Various factors need to be considered when choosing a disinfectant or antiseptic. It is very important to know which microbes are present to determine what type of disinfectant would work best. It is also important to realize that the effectiveness of a particular disinfectant may be affected by pH, temperature, concentration, and exposure time. Ideal disinfectants should be effective against the particular contaminants present, usable at a low concentration, require a relatively short exposure time, and have a long shelf life. It should also be water soluble, non-toxic to humans and animals, and cost-effective.

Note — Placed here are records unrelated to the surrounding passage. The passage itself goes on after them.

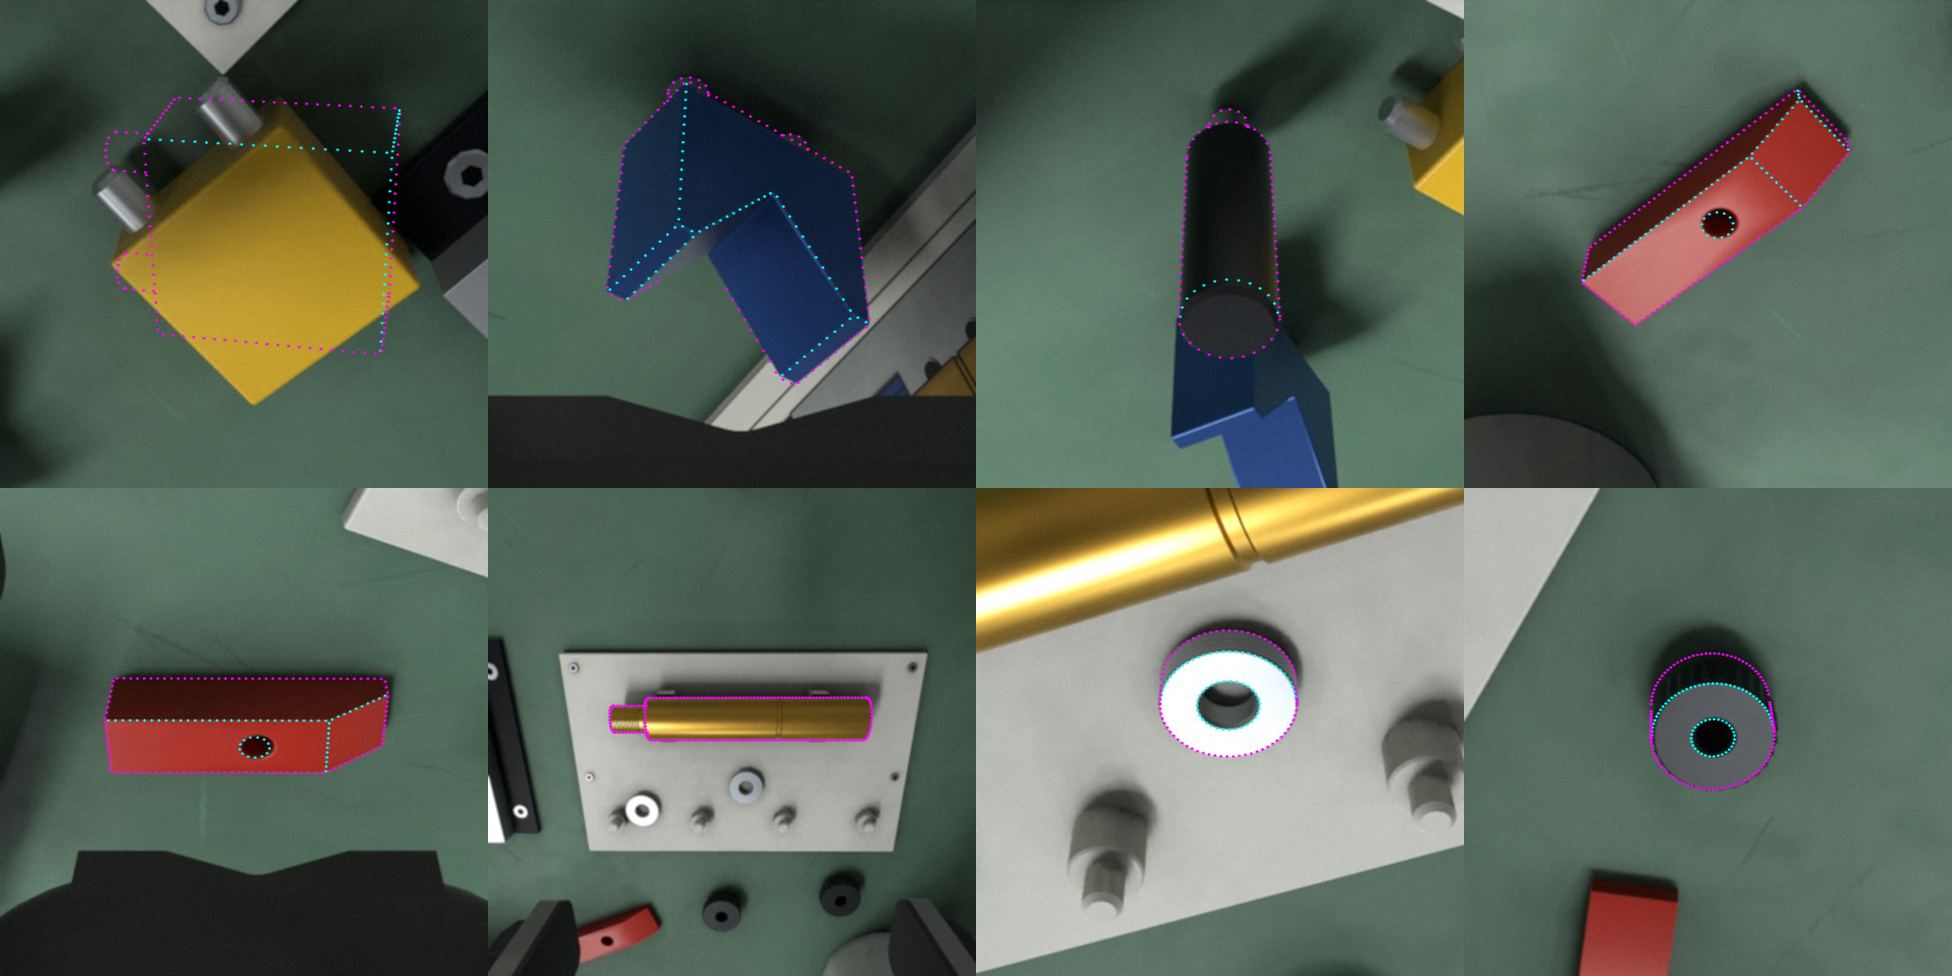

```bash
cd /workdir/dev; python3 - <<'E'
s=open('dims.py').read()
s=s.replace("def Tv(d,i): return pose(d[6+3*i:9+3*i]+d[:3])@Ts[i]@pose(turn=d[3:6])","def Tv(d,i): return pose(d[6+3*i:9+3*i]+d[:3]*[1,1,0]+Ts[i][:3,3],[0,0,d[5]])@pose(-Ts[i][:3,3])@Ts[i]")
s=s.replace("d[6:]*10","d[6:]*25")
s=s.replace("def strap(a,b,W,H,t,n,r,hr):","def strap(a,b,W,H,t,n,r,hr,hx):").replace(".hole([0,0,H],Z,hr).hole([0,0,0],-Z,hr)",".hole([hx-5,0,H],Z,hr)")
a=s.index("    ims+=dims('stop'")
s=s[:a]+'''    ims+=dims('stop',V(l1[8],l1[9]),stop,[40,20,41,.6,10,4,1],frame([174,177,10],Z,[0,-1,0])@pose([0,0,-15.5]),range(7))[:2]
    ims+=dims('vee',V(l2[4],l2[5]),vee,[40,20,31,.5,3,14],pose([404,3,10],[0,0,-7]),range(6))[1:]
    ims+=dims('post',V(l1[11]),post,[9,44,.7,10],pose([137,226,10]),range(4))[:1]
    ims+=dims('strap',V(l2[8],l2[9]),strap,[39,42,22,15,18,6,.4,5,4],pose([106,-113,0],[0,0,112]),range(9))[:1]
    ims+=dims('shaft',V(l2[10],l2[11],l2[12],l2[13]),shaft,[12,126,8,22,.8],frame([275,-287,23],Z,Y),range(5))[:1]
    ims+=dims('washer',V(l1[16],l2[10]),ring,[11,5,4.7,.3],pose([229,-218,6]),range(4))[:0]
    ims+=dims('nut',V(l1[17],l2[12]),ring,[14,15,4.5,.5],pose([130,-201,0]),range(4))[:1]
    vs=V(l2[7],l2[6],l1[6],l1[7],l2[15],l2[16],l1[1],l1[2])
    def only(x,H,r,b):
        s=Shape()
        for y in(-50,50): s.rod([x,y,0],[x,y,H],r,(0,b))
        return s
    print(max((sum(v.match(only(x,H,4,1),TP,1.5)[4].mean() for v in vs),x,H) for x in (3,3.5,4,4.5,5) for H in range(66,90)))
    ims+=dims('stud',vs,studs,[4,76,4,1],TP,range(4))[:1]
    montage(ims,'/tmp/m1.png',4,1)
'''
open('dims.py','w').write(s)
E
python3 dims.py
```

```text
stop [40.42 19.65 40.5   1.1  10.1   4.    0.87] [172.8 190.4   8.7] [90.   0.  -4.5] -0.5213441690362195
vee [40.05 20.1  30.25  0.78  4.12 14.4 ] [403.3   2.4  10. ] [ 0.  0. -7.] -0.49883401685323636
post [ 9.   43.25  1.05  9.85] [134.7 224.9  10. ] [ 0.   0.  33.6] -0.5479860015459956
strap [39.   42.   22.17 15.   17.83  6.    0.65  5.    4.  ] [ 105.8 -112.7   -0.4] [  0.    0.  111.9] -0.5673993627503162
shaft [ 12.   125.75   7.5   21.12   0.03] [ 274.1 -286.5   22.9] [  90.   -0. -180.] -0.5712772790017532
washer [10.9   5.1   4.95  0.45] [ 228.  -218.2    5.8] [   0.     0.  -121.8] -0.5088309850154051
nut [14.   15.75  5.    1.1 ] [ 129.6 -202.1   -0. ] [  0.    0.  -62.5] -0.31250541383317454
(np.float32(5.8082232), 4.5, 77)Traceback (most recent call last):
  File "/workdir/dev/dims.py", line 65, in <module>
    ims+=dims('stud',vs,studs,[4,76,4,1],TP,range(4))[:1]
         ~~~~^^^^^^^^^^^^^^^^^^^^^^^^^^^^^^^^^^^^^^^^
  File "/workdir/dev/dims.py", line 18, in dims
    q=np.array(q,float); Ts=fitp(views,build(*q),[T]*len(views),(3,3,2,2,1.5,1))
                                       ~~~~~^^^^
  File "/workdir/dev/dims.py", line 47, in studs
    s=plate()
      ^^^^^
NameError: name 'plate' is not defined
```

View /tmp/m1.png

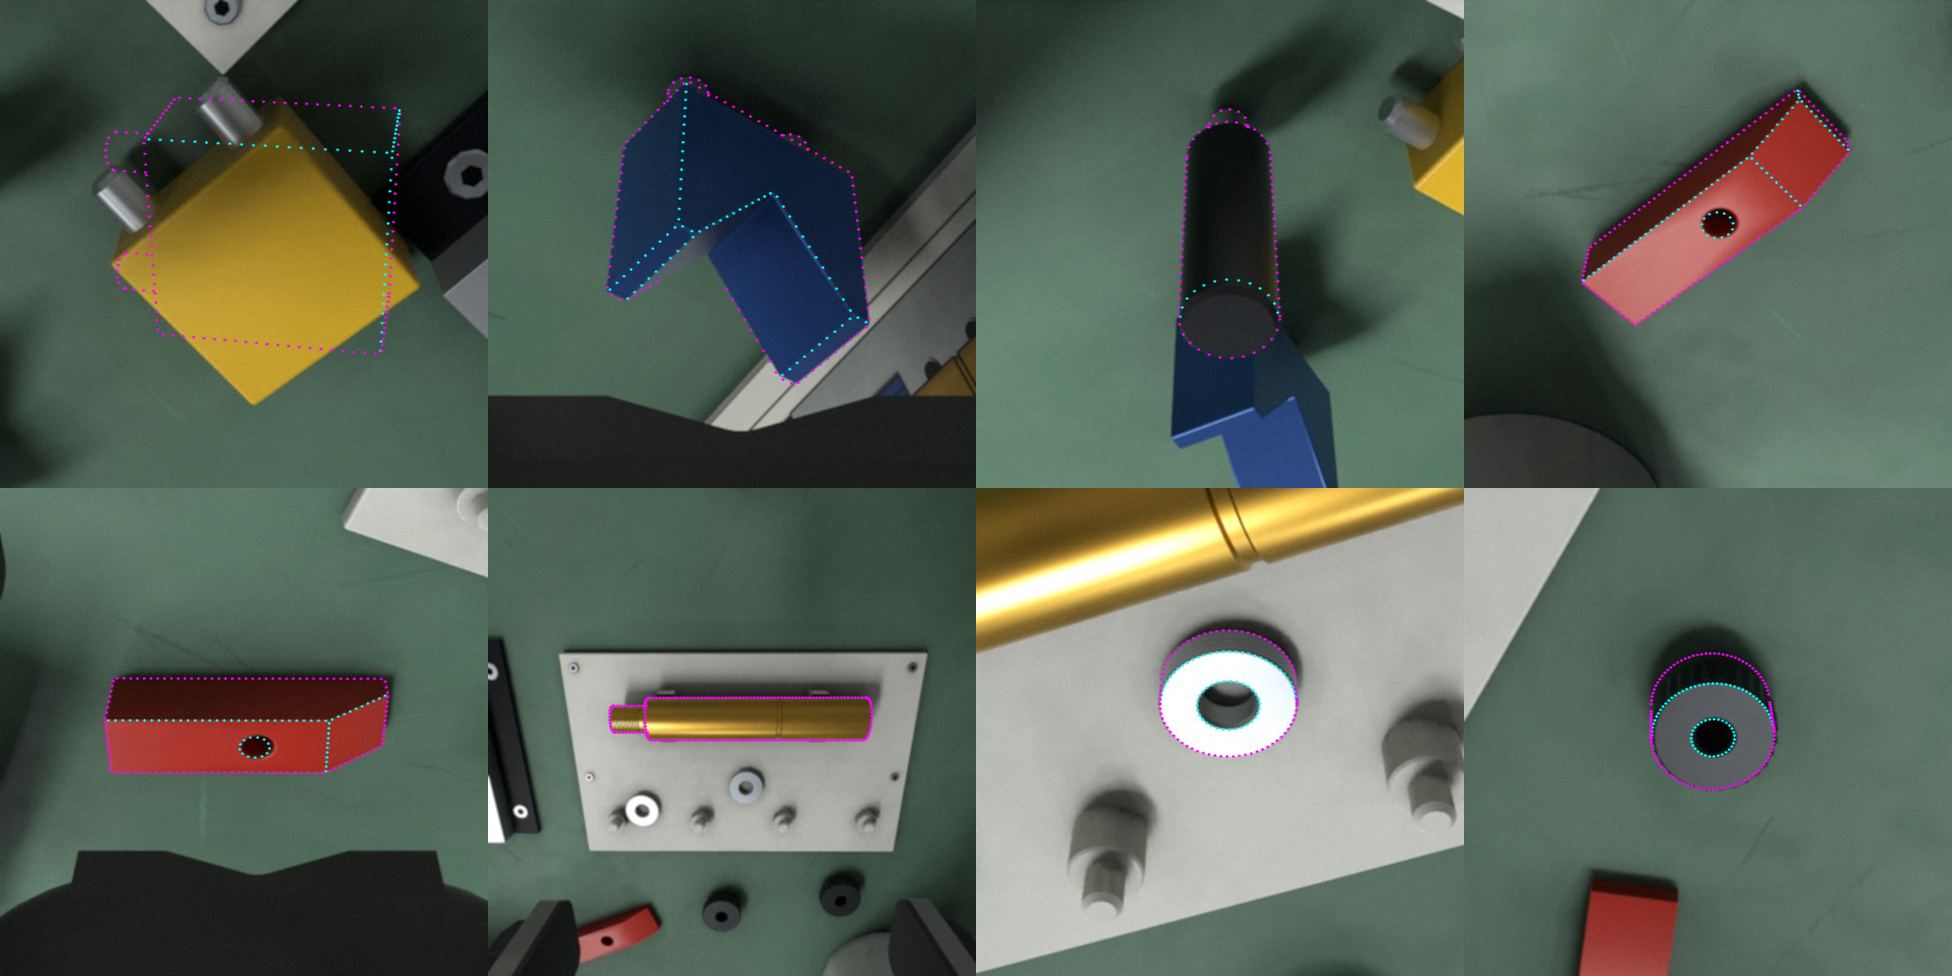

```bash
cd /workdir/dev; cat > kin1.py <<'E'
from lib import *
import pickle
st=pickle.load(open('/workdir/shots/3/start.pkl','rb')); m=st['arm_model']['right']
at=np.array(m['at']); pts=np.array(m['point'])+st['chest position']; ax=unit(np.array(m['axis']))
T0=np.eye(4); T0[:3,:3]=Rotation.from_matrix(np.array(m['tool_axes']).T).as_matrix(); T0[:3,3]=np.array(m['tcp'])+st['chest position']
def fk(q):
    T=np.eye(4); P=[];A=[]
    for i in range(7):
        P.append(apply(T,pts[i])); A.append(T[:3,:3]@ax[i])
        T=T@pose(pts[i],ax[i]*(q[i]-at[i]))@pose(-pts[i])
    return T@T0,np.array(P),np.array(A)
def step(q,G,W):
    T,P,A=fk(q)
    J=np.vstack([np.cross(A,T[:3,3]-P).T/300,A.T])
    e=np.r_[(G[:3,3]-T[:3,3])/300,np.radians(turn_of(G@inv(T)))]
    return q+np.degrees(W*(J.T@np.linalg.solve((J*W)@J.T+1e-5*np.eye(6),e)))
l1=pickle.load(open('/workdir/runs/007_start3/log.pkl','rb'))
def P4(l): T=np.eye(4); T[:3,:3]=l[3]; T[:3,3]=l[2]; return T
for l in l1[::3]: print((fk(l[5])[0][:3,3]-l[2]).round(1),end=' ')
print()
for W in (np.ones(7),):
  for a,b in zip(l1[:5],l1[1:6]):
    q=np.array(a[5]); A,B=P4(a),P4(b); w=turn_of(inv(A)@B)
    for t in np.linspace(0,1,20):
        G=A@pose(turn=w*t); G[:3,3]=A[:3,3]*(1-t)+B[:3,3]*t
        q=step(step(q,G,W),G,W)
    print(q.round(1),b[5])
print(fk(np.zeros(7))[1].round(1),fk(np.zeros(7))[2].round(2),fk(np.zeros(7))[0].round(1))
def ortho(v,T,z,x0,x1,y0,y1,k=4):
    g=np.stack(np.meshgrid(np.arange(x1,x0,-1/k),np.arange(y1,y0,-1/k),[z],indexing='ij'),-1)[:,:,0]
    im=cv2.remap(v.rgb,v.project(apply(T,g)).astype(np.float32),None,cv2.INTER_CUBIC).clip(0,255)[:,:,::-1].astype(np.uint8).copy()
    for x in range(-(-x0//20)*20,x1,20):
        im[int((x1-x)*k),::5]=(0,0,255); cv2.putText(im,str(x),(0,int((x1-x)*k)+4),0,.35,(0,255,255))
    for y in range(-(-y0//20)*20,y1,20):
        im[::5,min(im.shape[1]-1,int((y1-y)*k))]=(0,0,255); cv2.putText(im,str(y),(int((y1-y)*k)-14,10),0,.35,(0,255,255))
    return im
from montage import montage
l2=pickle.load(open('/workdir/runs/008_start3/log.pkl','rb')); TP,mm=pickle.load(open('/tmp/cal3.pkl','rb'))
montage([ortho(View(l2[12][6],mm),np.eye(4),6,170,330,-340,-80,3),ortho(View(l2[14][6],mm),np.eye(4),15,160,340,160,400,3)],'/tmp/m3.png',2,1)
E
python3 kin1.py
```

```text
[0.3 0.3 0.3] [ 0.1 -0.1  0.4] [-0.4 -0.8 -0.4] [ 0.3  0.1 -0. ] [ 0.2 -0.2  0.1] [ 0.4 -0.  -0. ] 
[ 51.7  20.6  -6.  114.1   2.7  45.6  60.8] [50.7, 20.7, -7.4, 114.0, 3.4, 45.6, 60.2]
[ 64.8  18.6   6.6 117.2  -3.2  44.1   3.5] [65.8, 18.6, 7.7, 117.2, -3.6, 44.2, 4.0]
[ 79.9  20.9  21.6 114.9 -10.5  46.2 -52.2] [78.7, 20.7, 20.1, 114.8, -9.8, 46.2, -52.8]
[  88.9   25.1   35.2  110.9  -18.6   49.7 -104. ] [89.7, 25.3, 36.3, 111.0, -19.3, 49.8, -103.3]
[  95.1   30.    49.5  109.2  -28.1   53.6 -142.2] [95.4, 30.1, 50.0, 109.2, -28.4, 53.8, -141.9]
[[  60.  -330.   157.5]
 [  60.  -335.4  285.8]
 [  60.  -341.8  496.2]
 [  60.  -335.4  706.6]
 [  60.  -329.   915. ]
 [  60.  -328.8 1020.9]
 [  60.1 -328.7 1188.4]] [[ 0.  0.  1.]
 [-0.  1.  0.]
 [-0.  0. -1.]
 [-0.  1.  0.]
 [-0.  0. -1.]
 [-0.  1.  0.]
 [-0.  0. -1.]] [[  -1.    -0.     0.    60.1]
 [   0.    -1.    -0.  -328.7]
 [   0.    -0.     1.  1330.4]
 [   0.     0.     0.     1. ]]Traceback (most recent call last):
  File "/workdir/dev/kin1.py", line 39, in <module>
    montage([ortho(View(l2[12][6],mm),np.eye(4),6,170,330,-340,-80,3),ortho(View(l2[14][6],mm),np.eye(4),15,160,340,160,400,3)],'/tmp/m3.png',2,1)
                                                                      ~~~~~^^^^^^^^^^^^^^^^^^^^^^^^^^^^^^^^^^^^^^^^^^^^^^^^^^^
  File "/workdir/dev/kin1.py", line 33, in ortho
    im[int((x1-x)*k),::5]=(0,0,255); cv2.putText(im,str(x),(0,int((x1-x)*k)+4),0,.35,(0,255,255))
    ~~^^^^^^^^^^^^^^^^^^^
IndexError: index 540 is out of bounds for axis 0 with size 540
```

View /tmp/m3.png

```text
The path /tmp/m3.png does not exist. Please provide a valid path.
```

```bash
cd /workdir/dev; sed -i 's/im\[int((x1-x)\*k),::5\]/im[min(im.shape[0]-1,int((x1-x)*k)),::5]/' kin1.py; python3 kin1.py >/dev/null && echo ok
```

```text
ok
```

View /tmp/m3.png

The efficacy of a disinfectant or antiseptic can be tested in several ways. One way is to inoculate an agar plate with a lawn of bacteria and add filter paper disks that have been moistened with the disinfectant being tested. This is known as the filter paper disk method, or agar disk diffusion assay. After incubation, plates are observed for the presence of a zone of inhibition (area around a disk where no microbial growth is detected). Generally speaking, the larger the zone, the more effective the disinfectant is against that particular microbe. However, other factors such as the solubility of the test agent and the molecular weight of the disinfectant molecules (which determines the diffusion rate of the disinfectant through the agar) can also affect results.
The use of antimicrobial agents to treat infections began in the early 1900’s, when Paul Ehrlich developed Salvarsan to treat individuals infected with Treponema pallidum, the spirochete that causes syphilis. In 1928, Alexander Fleming later observed that the Penicillium mold growing on his agar plates could inhibit the growth of bacteria: years later penicillin was purified and used to treat many types of infections. Since this time, many other antimicrobial agents have been used to treat a wide variety of bacterial infections. Antibiotic producers include many types of fungi (Penicillium, Cephalosporium) and bacteria (Bacillus, Streptomyces). In addition, many antimicrobial agents currently used to treat infections are either synthetic (made in a laboratory) or semisynthetic (a modification of a naturally-produced antibiotic). Today there are over 100 different antimicrobials that are used to treat infectious diseases. These include broad-spectrum and narrow-spectrum antimicrobial drugs (see chart below). Narrow-spectrum drugs are more desirable to use whenever possible because they target the pathogen more specifically and do less damage to the normal microbiota; broad-spectrum drugs are used when the cause of the infection is unknown or when other antibiotics are not effective.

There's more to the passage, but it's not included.